Citing changes in some long established economic patterns and the strengths of credit union cooperation, TMG Financial Services launched a finance CUSO that will help other CUSOs fund their operations, particularly their lending.

TMG Financial Services is a subsidiary of TMG, a card processing CUSO that is affiliated with the Iowa Credit Union League.

Building on its previous success and experience with financing the purchase and management of credit union credit card portfolios, TMG Financial Services has announced it will do something similar for other CUSOs seeking credit lines.

The CUSO has long given credit unions the opportunity to invest in its purchase and management of CU credit card portfolios called the collateralized advance program. Through the CAP, credit unions are able to finance TMG's acquisition of new CU card portfolios and, in return, earn interest on their investment that is often sharply better than that available from other investments.

The new CUSO, which TMG FS has dubbed CU Structured Finance, will build on that idea, according to TMG Financial Services CEO Jeff Russell.

"Credit unions have more liquidity than ever before and qualified loan demand is soft," said Russell. "CU Structured Finance is adding the surplus liquidity to a need resulting from a shifting and greatly diminished corporate network. As it stands today, there is no industry conduit to promote partnerships among credit unions outside of their own geographic regions."

Russell said that many corporate credit unions, in the wake of the corporate crisis, have cut their lending to CUSOs in particular, reeling back the credit lines for lending CUSOs in particular.

"CU Structured Finance will provide a way for a mortgage CUSO to have access to a warehouse line of credit for its business," Russell said. "Corporates used to provide this kind of loan, but they will no longer be able to do so."

CU Structured Finance will begin with helping primarily lending CUSOs, Russell explained, but would likely branch out to helping service CUSOs later. Lending CUSOs would be the primary focus because, in general, they are dealing with products that can be collateralized.

As an example Russell brought up a mortgage lending CUSO with which TMG is currently working on CU Structured Finance. Russell declined to name the CUSO but said it has been suffering for a while without an adequate warehouse line of credit for new mortgages.

Warehouse lines of credit are those lenders use to finance new mortgages during the period, usually 60 or 90 days, between when they fund a mortgage that conforms to secondary-market criteria and when they actually sell the mortgage on the secondary market.

Traditionally, corporate credit unions provided these kinds of loans, but Russell said changes in the corporate credit unions, both their business plans and regulations, are going to preclude this lending.

"The collapse of the corporate credit union structure has created a profound void in funding availability for the simple reason that the corporate credit unions have been the ultimate financial resource for credit unions and CUSOs. They have provided settlement services for payment systems, broker-dealer services, short-term liquidity and institutional funding for CUSOs," Russell wrote in a white paper TMG issued to support and explain its new CUSO.

"Credit unions and their CUSOs will be facing long-term issues as they seek to replace that funding mechanism.

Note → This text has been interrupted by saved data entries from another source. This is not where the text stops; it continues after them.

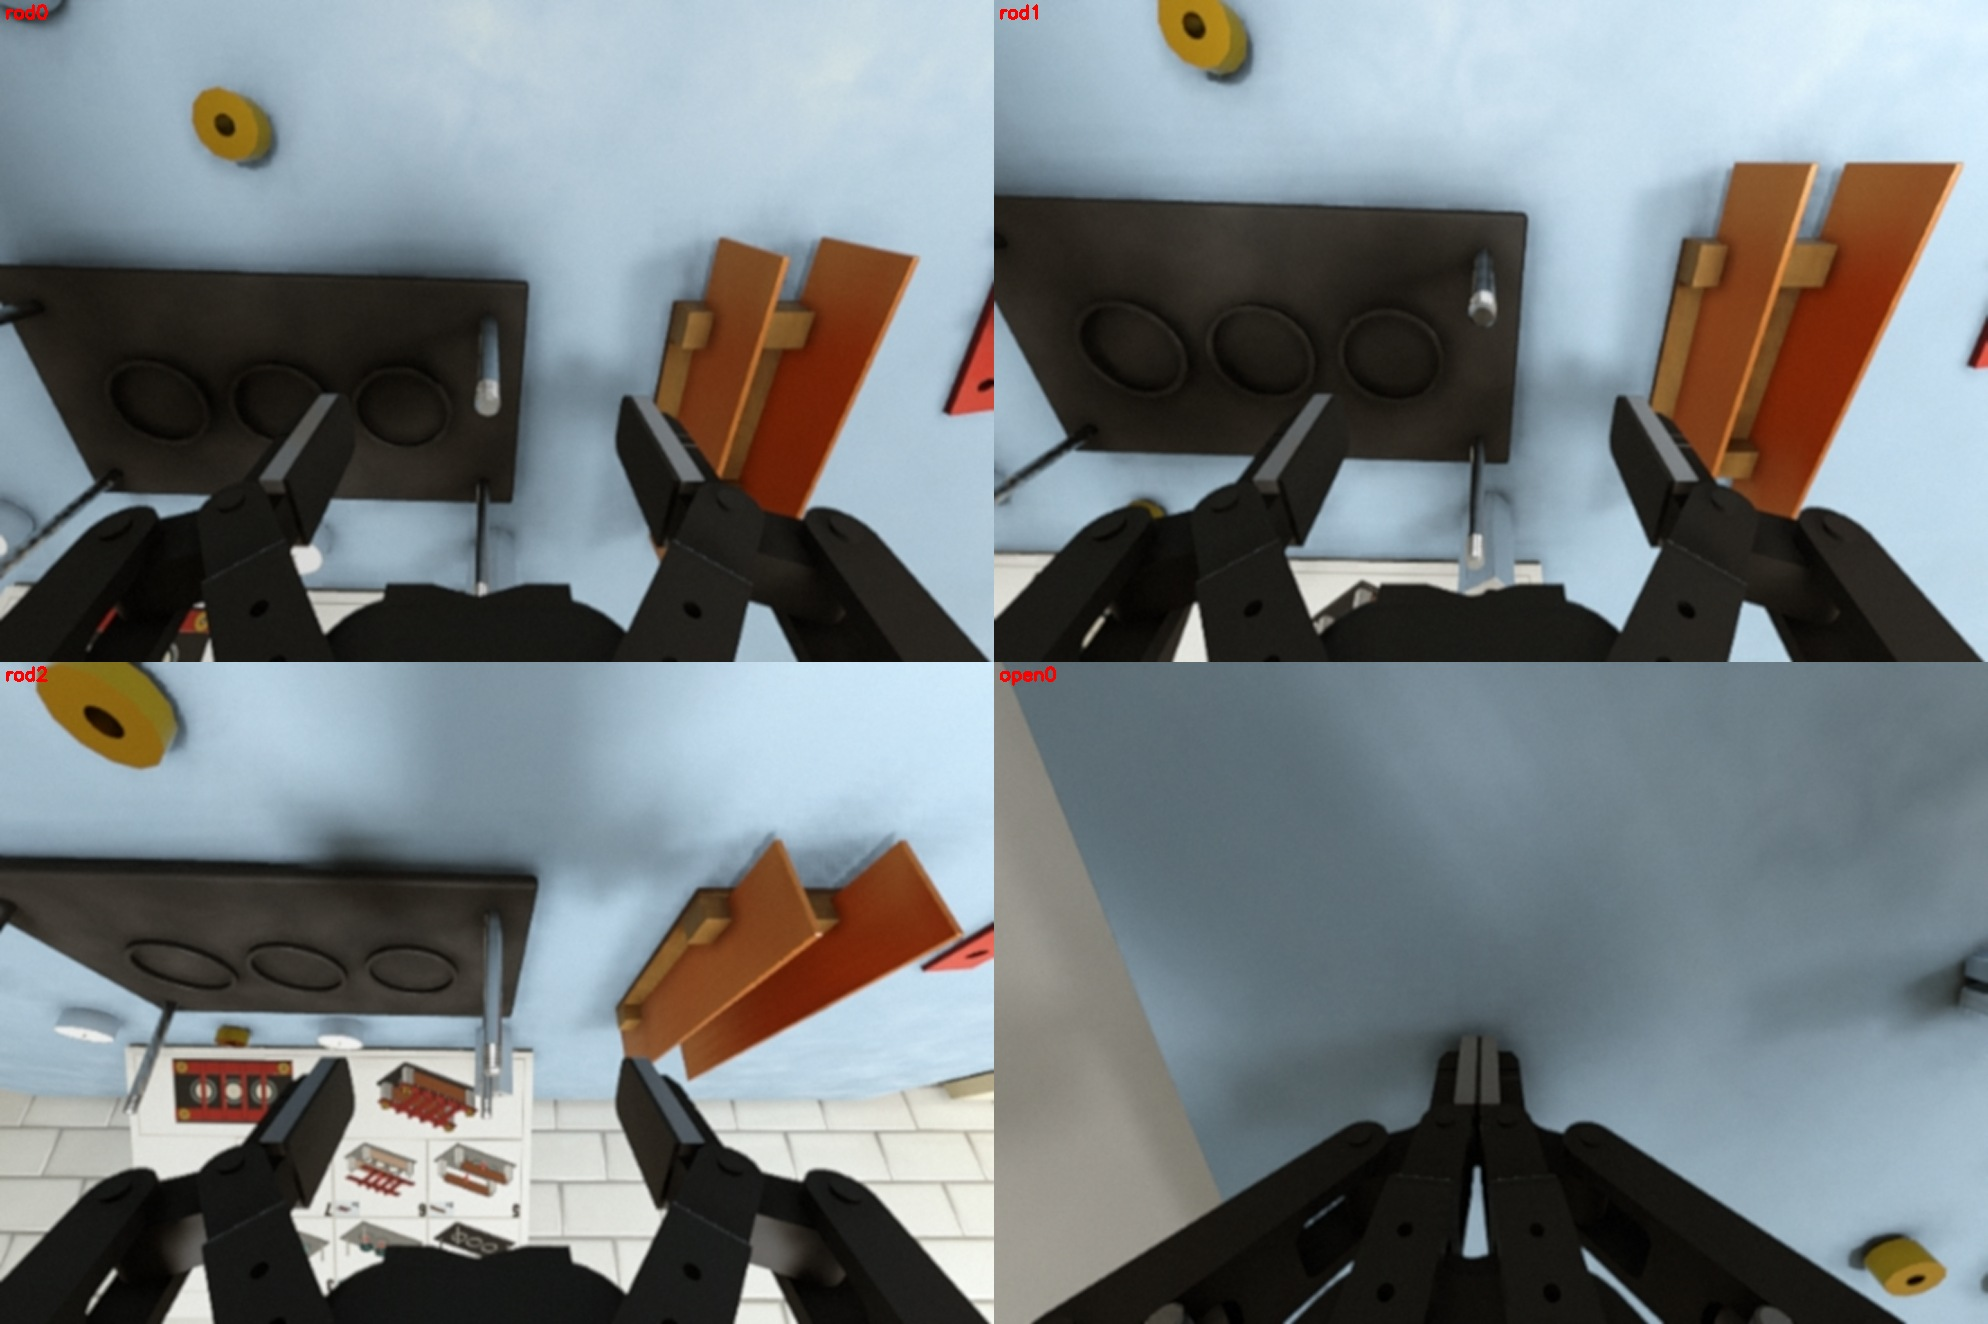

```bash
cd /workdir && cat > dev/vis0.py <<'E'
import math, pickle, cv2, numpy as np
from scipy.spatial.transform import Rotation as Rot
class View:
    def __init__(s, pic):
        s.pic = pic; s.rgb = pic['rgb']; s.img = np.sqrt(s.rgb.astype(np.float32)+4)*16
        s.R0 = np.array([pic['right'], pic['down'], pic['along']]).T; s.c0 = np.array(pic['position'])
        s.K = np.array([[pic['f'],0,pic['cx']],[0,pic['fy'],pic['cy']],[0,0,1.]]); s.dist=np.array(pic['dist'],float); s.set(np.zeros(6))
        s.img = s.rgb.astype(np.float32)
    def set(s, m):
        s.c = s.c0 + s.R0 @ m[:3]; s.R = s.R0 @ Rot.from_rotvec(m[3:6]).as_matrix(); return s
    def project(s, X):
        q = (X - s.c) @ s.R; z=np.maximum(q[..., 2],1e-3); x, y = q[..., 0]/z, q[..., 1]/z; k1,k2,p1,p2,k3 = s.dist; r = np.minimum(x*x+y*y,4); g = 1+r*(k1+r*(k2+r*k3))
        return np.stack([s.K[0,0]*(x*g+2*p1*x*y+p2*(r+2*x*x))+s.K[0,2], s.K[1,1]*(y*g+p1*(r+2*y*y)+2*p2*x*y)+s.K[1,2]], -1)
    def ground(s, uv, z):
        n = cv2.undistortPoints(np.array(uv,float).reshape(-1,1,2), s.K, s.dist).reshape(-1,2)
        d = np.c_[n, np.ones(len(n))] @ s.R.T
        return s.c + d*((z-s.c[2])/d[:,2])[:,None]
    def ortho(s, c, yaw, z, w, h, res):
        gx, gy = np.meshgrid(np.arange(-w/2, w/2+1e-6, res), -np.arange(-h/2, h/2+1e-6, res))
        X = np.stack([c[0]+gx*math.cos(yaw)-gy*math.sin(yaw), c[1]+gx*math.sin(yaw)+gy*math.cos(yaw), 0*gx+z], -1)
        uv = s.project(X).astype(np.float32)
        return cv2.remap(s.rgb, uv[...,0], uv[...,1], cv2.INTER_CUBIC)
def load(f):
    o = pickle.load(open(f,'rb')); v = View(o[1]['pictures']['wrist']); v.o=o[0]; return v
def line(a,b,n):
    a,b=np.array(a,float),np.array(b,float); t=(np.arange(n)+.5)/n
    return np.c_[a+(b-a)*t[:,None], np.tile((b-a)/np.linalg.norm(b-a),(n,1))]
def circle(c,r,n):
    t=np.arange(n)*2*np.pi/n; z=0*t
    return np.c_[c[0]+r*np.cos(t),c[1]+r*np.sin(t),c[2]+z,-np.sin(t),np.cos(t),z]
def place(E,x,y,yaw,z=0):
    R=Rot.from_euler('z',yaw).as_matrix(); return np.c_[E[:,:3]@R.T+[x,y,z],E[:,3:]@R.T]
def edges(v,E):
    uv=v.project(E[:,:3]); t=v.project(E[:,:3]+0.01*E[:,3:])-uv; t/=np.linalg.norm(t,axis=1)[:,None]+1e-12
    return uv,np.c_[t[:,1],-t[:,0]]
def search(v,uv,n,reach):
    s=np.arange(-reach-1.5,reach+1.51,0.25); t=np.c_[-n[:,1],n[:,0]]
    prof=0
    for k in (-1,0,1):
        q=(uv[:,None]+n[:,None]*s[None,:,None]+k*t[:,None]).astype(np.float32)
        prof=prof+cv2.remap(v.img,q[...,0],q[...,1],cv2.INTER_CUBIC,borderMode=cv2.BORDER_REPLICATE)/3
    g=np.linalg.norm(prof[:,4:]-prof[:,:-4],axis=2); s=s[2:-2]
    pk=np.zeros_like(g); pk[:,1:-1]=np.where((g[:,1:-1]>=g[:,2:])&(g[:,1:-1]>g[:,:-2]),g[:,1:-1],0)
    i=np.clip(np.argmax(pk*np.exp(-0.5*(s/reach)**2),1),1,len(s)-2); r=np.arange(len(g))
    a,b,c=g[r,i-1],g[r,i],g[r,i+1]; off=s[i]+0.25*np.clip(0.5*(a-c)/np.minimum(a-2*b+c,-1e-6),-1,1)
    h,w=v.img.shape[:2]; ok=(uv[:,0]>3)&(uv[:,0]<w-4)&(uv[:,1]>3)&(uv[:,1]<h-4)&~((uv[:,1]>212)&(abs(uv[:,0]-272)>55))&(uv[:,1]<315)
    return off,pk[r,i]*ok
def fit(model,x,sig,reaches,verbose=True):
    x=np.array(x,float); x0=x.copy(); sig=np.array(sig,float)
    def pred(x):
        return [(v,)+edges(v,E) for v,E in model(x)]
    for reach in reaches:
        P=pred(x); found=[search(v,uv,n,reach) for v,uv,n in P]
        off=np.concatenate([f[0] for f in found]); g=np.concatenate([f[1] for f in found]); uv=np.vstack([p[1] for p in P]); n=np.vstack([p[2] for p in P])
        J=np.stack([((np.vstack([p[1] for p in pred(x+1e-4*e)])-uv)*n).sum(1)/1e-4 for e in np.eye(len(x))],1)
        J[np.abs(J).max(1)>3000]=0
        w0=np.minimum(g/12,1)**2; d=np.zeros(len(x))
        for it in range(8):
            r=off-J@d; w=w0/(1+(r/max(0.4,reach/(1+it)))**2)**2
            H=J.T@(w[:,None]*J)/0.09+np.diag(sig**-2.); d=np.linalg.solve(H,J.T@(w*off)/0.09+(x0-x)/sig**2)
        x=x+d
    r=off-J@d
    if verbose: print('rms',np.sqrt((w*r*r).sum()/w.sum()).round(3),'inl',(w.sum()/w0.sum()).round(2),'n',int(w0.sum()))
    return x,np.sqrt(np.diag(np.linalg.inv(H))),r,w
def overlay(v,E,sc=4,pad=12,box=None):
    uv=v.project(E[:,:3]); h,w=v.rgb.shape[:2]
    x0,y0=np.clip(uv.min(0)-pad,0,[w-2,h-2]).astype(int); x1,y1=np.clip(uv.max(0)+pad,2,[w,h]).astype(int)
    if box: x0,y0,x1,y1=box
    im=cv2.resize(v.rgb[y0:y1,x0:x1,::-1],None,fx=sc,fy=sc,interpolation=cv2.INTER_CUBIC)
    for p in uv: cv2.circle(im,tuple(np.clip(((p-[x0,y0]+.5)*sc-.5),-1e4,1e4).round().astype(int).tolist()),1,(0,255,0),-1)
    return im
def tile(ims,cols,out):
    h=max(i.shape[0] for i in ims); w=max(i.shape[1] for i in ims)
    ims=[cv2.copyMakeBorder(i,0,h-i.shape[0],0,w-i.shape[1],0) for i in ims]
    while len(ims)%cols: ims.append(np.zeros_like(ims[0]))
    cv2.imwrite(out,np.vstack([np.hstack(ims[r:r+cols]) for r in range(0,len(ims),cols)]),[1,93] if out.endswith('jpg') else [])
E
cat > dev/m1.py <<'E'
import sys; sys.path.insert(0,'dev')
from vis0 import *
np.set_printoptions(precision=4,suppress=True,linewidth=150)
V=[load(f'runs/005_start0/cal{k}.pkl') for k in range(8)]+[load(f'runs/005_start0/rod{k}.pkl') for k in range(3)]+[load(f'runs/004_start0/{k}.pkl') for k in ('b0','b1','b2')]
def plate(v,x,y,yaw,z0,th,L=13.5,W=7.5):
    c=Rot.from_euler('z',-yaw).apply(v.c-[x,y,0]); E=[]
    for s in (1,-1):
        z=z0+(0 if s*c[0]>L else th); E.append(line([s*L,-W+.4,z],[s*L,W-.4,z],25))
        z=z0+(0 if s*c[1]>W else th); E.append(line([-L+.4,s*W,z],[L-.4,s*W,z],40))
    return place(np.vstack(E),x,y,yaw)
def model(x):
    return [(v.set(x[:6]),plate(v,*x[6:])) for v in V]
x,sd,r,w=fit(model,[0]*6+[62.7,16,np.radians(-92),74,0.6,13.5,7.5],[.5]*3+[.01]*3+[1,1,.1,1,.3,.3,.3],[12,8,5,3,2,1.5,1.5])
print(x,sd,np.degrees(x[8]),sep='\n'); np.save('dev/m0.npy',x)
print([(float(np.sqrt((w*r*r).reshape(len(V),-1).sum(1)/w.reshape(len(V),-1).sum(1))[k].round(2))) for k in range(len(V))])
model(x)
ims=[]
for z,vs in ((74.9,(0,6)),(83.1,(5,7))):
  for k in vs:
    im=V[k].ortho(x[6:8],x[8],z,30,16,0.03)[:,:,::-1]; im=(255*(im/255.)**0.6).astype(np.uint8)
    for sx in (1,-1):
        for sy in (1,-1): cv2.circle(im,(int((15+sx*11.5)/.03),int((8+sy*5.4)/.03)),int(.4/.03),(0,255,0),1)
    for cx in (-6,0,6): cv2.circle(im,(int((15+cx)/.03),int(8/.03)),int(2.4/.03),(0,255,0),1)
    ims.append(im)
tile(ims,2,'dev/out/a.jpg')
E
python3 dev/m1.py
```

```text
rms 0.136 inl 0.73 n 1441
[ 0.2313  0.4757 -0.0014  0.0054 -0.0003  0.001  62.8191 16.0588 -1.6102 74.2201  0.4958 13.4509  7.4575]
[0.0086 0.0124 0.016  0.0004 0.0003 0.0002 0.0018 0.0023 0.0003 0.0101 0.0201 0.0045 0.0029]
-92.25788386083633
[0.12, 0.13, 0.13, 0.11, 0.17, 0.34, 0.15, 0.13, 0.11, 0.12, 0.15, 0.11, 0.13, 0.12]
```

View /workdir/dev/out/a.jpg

Individual credit unions certainly have problems stepping up and filling the gap. Federally charted credit unions are bound by the restrictions set forth in Rule 712.2 that states credit unions can only invest or loan 1% of assets each to a CUSO-that's limiting when you think of all the different CUSO interests credit unions have. State chartered credit unions usually fare a little better with a slightly higher limitation, sometimes as much as 5% of assets," he added.

But in the white paper, "Credit Union Collaboration: The Future of Investment Capital," Russell argued that this sort of arrangement is the way the credit union industry should go to continue building on one of its strengths: credit union's willingness to cooperate on common goals.

"There is an immediate need for transformational change," Russell wrote. "It begins with us looking for ways to collaborate, and yes, that means with capital. There are credit unions with liquidity. There are credit unions that need it. There are credit unions and CUSOs that have specific expertise in a product or service, and there are those that could use it. Yet, there is no efficient way for one to help the other-to leverage the power of our network. How we build that model will determine the industry's ability to step up and serve even more members," he argued.